La Señora sin Camelias (La Signora Senza Camelie, 1953) explica la historia de Clara Manni, una dependienta en una tienda de ropa que es descubierta por un director de cine, Gianni Franchi, para protagonizar una película que tiene un éxito extraordinario. Pero aunque su carrera no ha hecho más que empezar, Gianni la fuerza a casarse con ella y abandonar el mundo del cine, celoso de que le hagan encarnar papeles en que se explota de forma descarada su físico. Tras un fallido intento de retorno con una ambiciosa adaptación de la vida de Juana de Arco, Clara se encuentra en la difícil situación de querer remontar su carrera y decidir qué hacer con su fallido matrimonio, mientras en paralelo inicia un romance con un diplomático llamado Nardo Rusconi.

Se suele denostar con demasiada facilidad la carrera de Antonioni anterior a sus célebres películas de los años 60, pero lo cierto es que en los años 50 ya nos ofrecía obras más que interesantes que, incluso, dejan entrever algunos de sus rasgos en los que luego ahondaría más profundamente. La Señora sin Camelias de entrada no parece más que la enésima crítica del mundo del cine hecha desde dentro centrándose en su capacidad de crear estrellas efímeras. Pero aquí hay bastante más que rascar.

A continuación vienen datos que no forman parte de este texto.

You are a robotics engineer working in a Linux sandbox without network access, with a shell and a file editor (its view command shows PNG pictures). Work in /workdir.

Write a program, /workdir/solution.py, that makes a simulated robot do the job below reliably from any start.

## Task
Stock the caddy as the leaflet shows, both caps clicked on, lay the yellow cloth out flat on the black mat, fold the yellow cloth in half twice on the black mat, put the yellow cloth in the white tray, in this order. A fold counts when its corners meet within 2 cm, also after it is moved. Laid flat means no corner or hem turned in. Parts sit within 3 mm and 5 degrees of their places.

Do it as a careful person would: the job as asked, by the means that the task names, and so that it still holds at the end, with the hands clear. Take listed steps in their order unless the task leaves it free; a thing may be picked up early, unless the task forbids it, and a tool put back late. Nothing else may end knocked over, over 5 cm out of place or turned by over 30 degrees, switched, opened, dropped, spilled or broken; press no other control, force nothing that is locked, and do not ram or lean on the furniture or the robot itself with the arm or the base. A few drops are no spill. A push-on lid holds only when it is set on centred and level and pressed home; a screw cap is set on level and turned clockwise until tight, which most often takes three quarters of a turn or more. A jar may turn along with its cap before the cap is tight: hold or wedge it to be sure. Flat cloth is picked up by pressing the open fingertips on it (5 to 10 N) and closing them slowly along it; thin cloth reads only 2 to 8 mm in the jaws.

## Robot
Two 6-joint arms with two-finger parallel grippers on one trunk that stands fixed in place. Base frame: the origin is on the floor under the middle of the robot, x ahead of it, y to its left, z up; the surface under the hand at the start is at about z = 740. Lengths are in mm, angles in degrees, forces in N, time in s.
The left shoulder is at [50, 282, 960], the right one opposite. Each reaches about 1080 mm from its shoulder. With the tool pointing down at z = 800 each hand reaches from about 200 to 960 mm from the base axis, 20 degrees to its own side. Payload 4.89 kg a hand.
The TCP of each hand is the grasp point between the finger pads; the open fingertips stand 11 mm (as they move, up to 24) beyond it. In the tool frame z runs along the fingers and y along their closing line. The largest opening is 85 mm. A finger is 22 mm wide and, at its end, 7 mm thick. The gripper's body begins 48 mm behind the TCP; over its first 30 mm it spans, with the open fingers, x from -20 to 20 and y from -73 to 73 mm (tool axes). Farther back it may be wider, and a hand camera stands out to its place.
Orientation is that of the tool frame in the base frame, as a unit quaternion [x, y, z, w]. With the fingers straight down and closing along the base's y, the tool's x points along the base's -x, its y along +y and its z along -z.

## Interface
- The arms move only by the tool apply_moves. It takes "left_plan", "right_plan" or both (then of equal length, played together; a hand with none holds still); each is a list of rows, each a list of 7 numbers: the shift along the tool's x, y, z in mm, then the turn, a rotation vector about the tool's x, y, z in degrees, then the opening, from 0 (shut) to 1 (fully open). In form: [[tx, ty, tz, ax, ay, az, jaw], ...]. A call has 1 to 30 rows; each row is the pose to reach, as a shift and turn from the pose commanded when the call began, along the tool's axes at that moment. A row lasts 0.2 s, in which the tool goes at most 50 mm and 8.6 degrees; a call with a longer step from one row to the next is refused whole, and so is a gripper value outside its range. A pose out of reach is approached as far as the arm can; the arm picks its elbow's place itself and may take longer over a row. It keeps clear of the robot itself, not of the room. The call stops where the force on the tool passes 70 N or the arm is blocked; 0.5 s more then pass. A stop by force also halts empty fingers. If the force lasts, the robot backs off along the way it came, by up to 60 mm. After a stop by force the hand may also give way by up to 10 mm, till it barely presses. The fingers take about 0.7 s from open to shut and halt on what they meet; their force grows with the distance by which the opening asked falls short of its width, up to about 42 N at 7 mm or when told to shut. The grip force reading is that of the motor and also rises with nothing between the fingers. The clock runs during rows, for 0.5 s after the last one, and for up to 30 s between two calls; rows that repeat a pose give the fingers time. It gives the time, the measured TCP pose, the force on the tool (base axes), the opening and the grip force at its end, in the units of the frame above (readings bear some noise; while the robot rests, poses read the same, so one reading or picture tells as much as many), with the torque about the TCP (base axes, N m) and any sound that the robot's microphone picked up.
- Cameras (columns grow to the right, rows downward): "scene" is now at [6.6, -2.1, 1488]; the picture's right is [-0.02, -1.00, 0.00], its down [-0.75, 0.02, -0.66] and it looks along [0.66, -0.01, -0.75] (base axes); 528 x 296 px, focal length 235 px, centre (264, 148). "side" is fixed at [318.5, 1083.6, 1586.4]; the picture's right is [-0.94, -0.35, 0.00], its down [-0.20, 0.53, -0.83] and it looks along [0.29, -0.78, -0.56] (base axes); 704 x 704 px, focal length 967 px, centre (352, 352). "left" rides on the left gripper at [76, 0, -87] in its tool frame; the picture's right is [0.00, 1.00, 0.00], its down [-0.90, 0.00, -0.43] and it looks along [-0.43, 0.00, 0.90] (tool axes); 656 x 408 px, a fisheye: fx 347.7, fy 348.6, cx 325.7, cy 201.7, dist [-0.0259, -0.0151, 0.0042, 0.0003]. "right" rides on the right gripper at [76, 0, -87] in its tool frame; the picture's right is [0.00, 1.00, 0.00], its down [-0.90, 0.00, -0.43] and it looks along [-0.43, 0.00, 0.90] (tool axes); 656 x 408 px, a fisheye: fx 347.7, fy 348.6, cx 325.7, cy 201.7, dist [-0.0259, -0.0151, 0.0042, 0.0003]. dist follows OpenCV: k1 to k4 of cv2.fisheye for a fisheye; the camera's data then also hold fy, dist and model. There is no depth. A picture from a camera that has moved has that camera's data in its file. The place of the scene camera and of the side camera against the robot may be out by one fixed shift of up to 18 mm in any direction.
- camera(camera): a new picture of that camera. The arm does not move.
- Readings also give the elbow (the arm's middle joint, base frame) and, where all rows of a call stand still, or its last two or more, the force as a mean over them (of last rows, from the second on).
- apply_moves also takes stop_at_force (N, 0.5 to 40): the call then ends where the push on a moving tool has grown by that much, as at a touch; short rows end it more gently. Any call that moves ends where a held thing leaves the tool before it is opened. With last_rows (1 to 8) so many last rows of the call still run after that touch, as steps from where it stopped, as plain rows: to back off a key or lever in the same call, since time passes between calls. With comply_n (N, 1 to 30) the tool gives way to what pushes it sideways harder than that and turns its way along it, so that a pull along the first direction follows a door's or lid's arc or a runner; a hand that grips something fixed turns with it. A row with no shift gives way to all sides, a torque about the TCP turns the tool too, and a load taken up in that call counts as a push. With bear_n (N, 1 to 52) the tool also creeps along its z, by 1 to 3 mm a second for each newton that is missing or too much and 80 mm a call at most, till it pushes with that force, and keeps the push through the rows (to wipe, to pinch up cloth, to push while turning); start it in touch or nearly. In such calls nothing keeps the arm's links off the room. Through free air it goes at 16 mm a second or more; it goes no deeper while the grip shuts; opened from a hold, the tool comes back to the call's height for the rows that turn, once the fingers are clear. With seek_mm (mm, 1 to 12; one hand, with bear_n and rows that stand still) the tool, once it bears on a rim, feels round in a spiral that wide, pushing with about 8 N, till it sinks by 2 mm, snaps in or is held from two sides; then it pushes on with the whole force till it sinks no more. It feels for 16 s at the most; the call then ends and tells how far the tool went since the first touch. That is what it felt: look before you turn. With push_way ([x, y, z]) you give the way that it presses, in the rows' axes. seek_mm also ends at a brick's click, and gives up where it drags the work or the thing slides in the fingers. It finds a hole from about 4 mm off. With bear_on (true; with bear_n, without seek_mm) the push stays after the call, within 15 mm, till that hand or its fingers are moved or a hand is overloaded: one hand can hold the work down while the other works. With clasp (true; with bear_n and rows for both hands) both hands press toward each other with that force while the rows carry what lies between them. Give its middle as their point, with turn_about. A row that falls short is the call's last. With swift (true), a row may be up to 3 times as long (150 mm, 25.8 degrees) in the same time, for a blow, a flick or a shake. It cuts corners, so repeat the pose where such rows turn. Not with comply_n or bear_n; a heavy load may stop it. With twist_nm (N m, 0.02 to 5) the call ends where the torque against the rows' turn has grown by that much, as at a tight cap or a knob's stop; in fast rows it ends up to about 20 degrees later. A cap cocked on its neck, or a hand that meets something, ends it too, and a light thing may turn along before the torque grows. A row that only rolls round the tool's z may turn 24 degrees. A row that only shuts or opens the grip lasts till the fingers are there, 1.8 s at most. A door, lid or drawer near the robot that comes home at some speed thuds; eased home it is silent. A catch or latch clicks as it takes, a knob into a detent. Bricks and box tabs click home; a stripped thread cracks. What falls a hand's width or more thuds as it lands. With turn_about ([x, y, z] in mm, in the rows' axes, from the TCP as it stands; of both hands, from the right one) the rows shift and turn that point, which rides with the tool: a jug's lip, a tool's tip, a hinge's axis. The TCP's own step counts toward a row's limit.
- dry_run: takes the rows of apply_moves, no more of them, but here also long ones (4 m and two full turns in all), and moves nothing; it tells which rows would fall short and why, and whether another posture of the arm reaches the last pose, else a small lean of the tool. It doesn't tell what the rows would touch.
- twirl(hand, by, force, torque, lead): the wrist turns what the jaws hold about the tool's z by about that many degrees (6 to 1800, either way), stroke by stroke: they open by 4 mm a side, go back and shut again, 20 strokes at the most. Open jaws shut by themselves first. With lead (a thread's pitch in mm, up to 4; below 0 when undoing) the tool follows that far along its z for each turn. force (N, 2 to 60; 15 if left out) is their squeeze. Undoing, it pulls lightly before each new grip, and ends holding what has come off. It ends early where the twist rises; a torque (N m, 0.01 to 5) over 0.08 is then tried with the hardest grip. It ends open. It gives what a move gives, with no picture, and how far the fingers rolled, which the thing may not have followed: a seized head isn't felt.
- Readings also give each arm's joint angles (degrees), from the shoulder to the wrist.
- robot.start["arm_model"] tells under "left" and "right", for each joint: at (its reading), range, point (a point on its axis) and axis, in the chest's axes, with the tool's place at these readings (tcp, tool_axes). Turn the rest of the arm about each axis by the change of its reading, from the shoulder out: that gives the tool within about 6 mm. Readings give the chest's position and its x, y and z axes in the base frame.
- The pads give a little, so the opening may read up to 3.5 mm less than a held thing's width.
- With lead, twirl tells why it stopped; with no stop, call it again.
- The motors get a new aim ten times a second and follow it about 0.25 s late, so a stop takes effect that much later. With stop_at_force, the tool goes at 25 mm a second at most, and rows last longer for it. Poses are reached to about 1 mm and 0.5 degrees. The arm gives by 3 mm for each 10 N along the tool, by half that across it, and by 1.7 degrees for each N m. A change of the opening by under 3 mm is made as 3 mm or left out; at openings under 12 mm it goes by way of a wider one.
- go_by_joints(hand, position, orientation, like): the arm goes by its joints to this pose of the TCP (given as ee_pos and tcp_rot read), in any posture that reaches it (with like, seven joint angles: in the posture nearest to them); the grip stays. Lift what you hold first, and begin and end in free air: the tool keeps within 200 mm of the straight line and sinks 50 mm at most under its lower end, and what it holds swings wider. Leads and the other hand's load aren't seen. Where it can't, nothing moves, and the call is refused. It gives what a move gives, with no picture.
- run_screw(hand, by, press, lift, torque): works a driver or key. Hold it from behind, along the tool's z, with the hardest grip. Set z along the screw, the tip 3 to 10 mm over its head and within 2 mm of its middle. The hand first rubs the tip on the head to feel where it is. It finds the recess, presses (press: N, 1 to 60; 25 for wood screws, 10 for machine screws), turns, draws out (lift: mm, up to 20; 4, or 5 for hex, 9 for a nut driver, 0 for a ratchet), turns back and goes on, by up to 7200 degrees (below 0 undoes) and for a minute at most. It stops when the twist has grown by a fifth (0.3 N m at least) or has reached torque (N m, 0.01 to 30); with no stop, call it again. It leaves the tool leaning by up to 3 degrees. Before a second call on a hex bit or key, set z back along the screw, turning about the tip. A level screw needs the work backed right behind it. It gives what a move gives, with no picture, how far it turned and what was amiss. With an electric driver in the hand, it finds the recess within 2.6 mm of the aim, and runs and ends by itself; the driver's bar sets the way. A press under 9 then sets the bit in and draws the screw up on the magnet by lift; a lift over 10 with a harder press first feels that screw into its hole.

Por ejemplo la escena inicial en que la propia Clara acude a un cine a contemplar su propia imagen en la gran pantalla es muy prototípica, pero sigue siendo muy efectiva, sobre todo teniendo en cuenta que es la carta de presentación del personaje (no se nos presenta como la estrella que es, sino como la chica que está todavía fascinada por su propia imagen de actriz de éxito). O la primera secuencia en que vemos el rodaje de la película, que consiste en una historia de amor. Antonioni aquí muestra lo complejo que debe ser el arte de actuar en el mundo del cine, en que un actor debe interpretar una escena determinada de la película rodeado de un montón de desconocidos sin encontrarse necesariamente en el contexto adecuado para ponerse en situación. En esta secuencia vemos cómo Clara pasa de conversar con el productor y el actor protagonista a, seguidamente y sin casi darle tiempo a ponerse situación, interpretar muy eficazmente una tórrida escena de amor en la cama. Un instante que, dentro del montaje de la película, tendrá su lógica y se verá como consecuencia del desarrollo de la relación entre ambos personajes, pero que en la vida real tuvo que filmarse en frío. Se suele despreciar a los actores de cine en detrimento de los actores teatrales, ya que éstos no gozan de ciertas ventajas como poder repetir tomas y mostrar por tanto solo sus mejores momentos, pero no es nada desdeñable esa capacidad de poder interpretar un papel en «fragmentos» que ni siquiera tienen que seguir la lógica cronológica del personaje.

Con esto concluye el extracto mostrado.